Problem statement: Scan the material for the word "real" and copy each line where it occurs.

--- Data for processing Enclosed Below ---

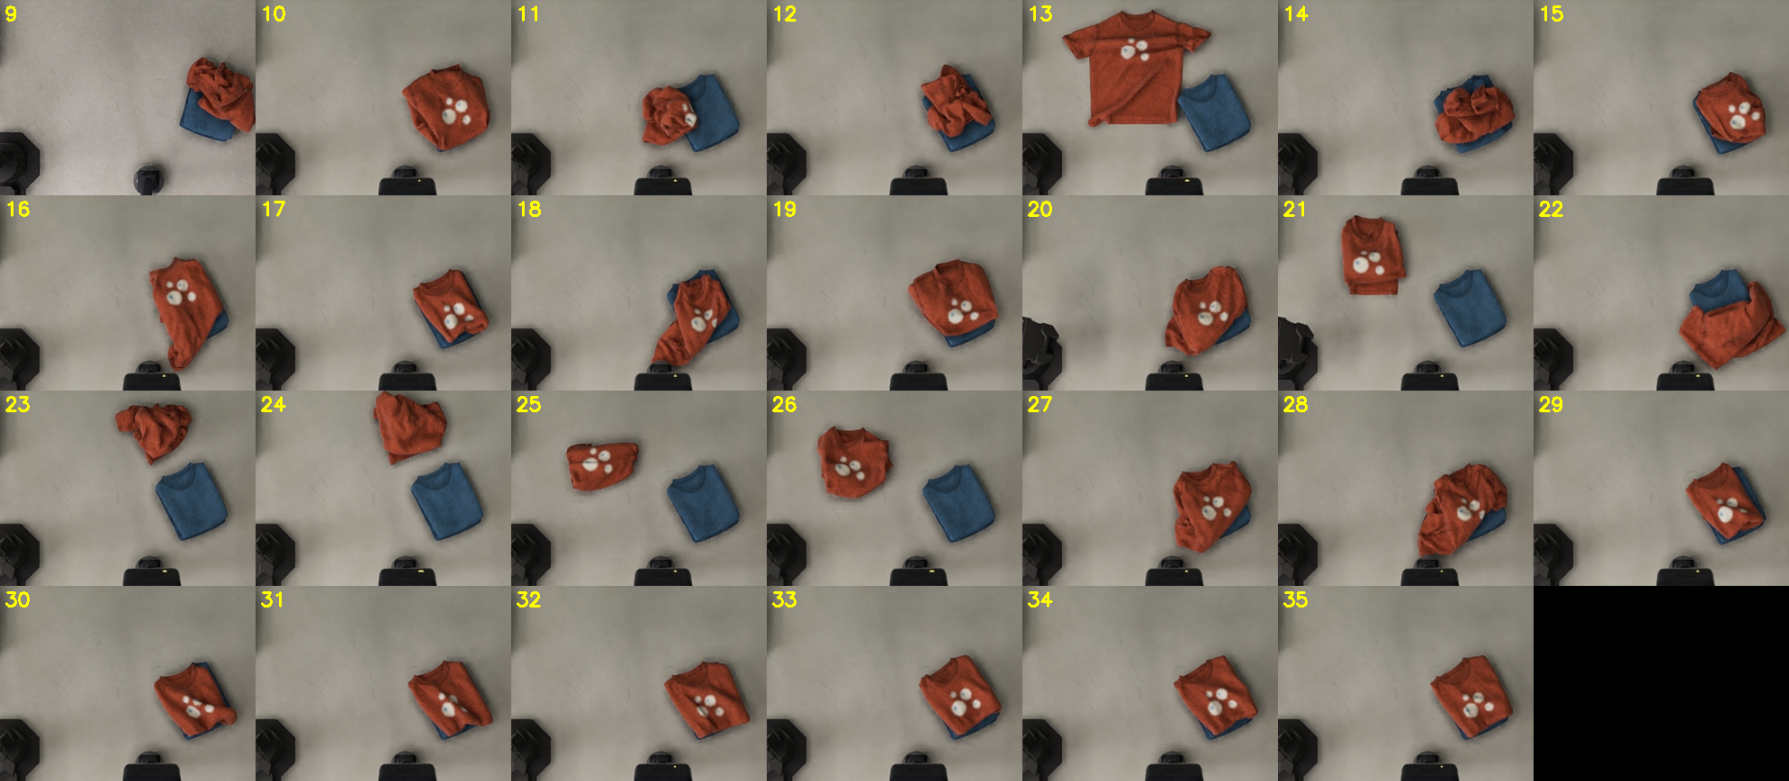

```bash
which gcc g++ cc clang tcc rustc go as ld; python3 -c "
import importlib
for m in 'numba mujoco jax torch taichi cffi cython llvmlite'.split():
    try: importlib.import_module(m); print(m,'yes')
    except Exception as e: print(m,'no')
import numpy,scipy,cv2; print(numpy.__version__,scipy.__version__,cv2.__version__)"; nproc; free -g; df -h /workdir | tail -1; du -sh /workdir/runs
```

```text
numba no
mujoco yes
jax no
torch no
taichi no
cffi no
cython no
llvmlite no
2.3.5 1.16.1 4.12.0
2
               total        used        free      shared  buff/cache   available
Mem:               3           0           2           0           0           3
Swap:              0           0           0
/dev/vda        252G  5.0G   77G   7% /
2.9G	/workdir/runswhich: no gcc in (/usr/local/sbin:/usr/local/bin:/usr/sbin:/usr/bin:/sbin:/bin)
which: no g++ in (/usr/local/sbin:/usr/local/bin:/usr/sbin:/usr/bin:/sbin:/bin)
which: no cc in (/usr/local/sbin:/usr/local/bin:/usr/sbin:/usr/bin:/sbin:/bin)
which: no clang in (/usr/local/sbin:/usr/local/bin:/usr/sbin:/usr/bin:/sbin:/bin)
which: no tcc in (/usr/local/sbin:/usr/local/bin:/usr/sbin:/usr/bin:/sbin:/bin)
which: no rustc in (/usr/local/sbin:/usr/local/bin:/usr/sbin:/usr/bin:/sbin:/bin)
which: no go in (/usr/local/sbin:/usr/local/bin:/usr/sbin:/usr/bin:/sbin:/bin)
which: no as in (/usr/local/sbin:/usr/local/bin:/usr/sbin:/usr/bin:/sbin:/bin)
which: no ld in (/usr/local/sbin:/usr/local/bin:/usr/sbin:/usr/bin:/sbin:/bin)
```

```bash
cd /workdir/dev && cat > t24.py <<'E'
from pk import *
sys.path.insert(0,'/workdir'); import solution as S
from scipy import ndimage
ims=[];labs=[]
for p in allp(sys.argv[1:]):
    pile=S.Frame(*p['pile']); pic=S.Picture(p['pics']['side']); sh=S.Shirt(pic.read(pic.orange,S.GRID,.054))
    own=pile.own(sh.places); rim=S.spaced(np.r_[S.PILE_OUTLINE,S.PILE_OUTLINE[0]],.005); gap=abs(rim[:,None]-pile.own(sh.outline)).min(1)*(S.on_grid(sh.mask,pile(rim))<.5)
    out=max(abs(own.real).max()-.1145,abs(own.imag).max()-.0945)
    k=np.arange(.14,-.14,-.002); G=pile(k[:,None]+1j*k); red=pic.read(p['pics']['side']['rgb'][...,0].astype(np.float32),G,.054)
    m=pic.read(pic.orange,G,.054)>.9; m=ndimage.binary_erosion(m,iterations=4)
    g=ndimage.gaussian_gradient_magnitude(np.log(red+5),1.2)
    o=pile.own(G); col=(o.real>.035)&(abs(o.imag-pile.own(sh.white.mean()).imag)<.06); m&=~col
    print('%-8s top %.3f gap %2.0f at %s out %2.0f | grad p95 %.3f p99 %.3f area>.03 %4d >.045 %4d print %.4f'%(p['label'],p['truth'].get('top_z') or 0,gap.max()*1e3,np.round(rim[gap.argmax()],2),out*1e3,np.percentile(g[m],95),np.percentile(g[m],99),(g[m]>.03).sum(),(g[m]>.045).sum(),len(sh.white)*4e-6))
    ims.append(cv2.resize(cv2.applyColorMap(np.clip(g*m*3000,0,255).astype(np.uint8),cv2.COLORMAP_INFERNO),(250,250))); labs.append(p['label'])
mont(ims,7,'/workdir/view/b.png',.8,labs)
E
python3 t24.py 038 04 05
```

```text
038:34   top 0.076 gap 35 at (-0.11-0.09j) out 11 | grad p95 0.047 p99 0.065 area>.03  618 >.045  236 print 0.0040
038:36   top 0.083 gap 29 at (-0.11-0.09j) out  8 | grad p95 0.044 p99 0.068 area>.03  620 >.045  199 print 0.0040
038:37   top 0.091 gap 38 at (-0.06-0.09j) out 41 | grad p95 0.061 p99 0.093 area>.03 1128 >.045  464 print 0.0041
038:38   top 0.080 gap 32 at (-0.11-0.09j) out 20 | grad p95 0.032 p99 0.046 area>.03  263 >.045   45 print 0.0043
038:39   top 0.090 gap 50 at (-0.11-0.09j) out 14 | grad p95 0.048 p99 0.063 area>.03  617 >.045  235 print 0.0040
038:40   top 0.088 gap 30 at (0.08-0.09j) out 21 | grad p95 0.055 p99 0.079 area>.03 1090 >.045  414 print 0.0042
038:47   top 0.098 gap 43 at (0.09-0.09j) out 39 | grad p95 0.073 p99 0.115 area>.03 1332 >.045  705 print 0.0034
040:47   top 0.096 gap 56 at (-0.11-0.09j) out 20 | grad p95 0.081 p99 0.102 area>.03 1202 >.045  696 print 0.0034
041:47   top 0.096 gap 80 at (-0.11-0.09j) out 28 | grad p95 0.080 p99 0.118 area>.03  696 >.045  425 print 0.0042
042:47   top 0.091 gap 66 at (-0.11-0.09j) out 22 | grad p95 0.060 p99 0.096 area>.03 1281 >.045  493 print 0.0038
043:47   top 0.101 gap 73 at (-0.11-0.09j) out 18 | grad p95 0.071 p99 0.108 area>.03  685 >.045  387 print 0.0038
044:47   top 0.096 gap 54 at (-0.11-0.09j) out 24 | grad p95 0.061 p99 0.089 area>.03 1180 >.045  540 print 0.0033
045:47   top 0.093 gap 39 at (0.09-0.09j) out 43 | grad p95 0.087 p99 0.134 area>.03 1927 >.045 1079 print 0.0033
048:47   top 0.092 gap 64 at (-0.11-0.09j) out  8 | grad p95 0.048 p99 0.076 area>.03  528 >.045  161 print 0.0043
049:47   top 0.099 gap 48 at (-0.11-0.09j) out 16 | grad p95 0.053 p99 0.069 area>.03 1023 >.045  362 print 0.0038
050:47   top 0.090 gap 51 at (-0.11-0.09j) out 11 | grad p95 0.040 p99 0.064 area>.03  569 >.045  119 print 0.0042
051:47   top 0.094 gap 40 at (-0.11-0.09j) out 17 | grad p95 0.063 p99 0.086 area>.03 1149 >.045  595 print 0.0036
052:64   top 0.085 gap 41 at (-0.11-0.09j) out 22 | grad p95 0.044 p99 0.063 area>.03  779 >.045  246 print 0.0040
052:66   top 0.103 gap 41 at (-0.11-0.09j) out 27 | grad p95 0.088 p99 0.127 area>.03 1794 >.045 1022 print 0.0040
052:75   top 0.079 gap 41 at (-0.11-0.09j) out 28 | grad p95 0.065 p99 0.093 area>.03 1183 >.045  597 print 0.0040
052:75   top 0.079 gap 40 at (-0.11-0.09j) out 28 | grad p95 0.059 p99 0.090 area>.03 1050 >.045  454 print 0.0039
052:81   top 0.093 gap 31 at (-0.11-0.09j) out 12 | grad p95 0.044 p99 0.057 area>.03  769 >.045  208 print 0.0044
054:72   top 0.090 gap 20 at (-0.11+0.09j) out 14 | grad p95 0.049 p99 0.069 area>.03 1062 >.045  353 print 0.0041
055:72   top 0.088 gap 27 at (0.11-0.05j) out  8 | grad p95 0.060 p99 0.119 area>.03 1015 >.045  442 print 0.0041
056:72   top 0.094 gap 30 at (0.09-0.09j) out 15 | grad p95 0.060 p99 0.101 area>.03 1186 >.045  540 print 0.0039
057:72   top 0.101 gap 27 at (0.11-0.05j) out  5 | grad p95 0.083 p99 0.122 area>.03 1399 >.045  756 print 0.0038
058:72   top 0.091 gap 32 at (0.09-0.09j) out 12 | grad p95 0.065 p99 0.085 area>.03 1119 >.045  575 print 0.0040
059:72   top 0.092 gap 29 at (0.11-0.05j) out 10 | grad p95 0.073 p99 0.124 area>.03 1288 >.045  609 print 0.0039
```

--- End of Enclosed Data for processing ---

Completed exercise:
    out=max(abs(own.real).max()-.1145,abs(own.imag).max()-.0945)
    o=pile.own(G); col=(o.real>.035)&(abs(o.imag-pile.own(sh.white.mean()).imag)<.06); m&=~col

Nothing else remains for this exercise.